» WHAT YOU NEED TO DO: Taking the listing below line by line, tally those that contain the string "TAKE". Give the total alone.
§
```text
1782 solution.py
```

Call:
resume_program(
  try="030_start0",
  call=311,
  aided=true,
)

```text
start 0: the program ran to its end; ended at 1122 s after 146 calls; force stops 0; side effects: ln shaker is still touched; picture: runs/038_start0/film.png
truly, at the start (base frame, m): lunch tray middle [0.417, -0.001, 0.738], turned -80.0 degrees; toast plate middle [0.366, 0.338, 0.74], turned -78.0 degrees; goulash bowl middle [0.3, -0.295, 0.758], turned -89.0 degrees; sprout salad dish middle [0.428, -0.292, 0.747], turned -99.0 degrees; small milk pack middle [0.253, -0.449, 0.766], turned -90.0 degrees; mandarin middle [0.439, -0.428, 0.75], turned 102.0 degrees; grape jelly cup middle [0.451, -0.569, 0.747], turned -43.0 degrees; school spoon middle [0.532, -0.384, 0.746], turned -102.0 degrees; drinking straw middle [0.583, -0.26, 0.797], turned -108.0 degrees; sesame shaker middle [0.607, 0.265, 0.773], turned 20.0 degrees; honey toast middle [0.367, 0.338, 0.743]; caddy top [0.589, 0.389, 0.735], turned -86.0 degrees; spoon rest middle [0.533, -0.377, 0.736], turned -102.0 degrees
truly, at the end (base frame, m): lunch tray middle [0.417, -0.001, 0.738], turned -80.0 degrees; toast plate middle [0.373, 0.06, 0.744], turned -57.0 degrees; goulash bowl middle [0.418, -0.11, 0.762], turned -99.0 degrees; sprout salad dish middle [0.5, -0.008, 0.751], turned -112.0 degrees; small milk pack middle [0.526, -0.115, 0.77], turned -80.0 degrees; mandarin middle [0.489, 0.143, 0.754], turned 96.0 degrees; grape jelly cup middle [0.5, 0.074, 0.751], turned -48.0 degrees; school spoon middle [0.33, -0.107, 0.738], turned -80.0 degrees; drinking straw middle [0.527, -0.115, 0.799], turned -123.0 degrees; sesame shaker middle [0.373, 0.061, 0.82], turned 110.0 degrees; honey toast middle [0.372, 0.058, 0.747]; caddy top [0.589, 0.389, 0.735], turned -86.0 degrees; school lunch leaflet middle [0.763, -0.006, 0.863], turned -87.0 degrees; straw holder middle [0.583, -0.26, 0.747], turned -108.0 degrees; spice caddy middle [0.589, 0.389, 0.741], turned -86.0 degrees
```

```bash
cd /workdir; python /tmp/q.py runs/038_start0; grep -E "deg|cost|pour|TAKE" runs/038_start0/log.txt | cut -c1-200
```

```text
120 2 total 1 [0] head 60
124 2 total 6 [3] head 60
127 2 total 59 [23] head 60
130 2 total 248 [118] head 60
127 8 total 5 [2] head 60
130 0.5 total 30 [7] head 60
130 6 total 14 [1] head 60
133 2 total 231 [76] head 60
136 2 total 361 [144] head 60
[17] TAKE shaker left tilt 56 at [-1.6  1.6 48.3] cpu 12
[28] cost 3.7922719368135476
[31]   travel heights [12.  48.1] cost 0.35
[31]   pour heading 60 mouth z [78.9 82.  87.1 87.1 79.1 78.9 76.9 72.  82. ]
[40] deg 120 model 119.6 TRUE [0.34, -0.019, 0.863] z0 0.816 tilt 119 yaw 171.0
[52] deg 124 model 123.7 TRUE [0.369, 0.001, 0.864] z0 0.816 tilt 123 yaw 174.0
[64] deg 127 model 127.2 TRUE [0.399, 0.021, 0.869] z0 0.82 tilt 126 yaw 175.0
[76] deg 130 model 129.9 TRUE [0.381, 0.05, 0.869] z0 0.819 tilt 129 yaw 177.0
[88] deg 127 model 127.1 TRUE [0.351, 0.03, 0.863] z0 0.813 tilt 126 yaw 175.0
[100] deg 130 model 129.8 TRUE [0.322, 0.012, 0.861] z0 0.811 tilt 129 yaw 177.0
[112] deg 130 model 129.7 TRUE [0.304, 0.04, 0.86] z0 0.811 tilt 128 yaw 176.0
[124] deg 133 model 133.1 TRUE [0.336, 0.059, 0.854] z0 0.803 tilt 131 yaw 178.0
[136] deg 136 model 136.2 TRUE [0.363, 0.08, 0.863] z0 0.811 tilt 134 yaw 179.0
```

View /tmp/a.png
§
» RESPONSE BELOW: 2